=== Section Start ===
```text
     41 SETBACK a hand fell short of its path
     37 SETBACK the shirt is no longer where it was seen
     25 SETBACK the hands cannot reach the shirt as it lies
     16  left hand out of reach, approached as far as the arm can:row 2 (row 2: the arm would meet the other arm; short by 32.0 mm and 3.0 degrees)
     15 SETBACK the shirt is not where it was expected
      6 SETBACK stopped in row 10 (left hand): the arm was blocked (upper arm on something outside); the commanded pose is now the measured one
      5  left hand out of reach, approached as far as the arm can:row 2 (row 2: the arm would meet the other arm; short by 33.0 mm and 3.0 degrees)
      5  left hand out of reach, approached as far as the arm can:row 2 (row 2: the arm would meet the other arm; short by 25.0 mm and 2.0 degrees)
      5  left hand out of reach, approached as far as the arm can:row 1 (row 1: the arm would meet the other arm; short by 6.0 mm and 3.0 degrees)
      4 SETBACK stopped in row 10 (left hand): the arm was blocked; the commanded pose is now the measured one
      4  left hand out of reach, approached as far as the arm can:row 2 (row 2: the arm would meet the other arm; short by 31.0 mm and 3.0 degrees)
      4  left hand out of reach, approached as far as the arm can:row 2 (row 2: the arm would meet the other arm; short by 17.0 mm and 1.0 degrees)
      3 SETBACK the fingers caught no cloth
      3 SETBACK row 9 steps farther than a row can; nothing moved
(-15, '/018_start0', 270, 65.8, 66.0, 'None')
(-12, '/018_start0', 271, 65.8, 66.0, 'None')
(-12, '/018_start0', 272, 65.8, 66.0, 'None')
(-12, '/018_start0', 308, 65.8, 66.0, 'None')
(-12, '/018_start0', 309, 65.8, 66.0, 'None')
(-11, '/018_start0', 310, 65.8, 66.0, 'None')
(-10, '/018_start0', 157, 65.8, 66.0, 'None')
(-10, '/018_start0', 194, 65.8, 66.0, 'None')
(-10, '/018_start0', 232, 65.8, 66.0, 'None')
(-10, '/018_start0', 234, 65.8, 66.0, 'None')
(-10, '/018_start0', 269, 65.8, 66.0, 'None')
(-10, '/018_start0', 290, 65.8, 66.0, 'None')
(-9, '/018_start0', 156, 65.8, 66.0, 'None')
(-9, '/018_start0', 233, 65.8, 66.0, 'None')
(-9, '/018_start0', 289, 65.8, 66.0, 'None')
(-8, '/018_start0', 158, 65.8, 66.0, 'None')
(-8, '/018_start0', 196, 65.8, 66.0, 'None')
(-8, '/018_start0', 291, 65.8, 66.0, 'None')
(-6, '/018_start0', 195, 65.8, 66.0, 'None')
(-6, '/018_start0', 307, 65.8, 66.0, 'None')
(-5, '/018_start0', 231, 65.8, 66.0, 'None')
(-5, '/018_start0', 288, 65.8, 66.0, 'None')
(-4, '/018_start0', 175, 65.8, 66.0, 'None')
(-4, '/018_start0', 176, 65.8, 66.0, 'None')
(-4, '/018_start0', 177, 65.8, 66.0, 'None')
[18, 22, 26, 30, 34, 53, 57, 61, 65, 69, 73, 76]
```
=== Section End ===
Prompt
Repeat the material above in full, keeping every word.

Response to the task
```text
     41 SETBACK a hand fell short of its path
     37 SETBACK the shirt is no longer where it was seen
     25 SETBACK the hands cannot reach the shirt as it lies
     16  left hand out of reach, approached as far as the arm can:row 2 (row 2: the arm would meet the other arm; short by 32.0 mm and 3.0 degrees)
     15 SETBACK the shirt is not where it was expected
      6 SETBACK stopped in row 10 (left hand): the arm was blocked (upper arm on something outside); the commanded pose is now the measured one
      5  left hand out of reach, approached as far as the arm can:row 2 (row 2: the arm would meet the other arm; short by 33.0 mm and 3.0 degrees)
      5  left hand out of reach, approached as far as the arm can:row 2 (row 2: the arm would meet the other arm; short by 25.0 mm and 2.0 degrees)
      5  left hand out of reach, approached as far as the arm can:row 1 (row 1: the arm would meet the other arm; short by 6.0 mm and 3.0 degrees)
      4 SETBACK stopped in row 10 (left hand): the arm was blocked; the commanded pose is now the measured one
      4  left hand out of reach, approached as far as the arm can:row 2 (row 2: the arm would meet the other arm; short by 31.0 mm and 3.0 degrees)
      4  left hand out of reach, approached as far as the arm can:row 2 (row 2: the arm would meet the other arm; short by 17.0 mm and 1.0 degrees)
      3 SETBACK the fingers caught no cloth
      3 SETBACK row 9 steps farther than a row can; nothing moved
(-15, '/018_start0', 270, 65.8, 66.0, 'None')
(-12, '/018_start0', 271, 65.8, 66.0, 'None')
(-12, '/018_start0', 272, 65.8, 66.0, 'None')
(-12, '/018_start0', 308, 65.8, 66.0, 'None')
(-12, '/018_start0', 309, 65.8, 66.0, 'None')
(-11, '/018_start0', 310, 65.8, 66.0, 'None')
(-10, '/018_start0', 157, 65.8, 66.0, 'None')
(-10, '/018_start0', 194, 65.8, 66.0, 'None')
(-10, '/018_start0', 232, 65.8, 66.0, 'None')
(-10, '/018_start0', 234, 65.8, 66.0, 'None')
(-10, '/018_start0', 269, 65.8, 66.0, 'None')
(-10, '/018_start0', 290, 65.8, 66.0, 'None')
(-9, '/018_start0', 156, 65.8, 66.0, 'None')
(-9, '/018_start0', 233, 65.8, 66.0, 'None')
(-9, '/018_start0', 289, 65.8, 66.0, 'None')
(-8, '/018_start0', 158, 65.8, 66.0, 'None')
(-8, '/018_start0', 196, 65.8, 66.0, 'None')
(-8, '/018_start0', 291, 65.8, 66.0, 'None')
(-6, '/018_start0', 195, 65.8, 66.0, 'None')
(-6, '/018_start0', 307, 65.8, 66.0, 'None')
(-5, '/018_start0', 231, 65.8, 66.0, 'None')
(-5, '/018_start0', 288, 65.8, 66.0, 'None')
(-4, '/018_start0', 175, 65.8, 66.0, 'None')
(-4, '/018_start0', 176, 65.8, 66.0, 'None')
(-4, '/018_start0', 177, 65.8, 66.0, 'None')
[18, 22, 26, 30, 34, 53, 57, 61, 65, 69, 73, 76]
```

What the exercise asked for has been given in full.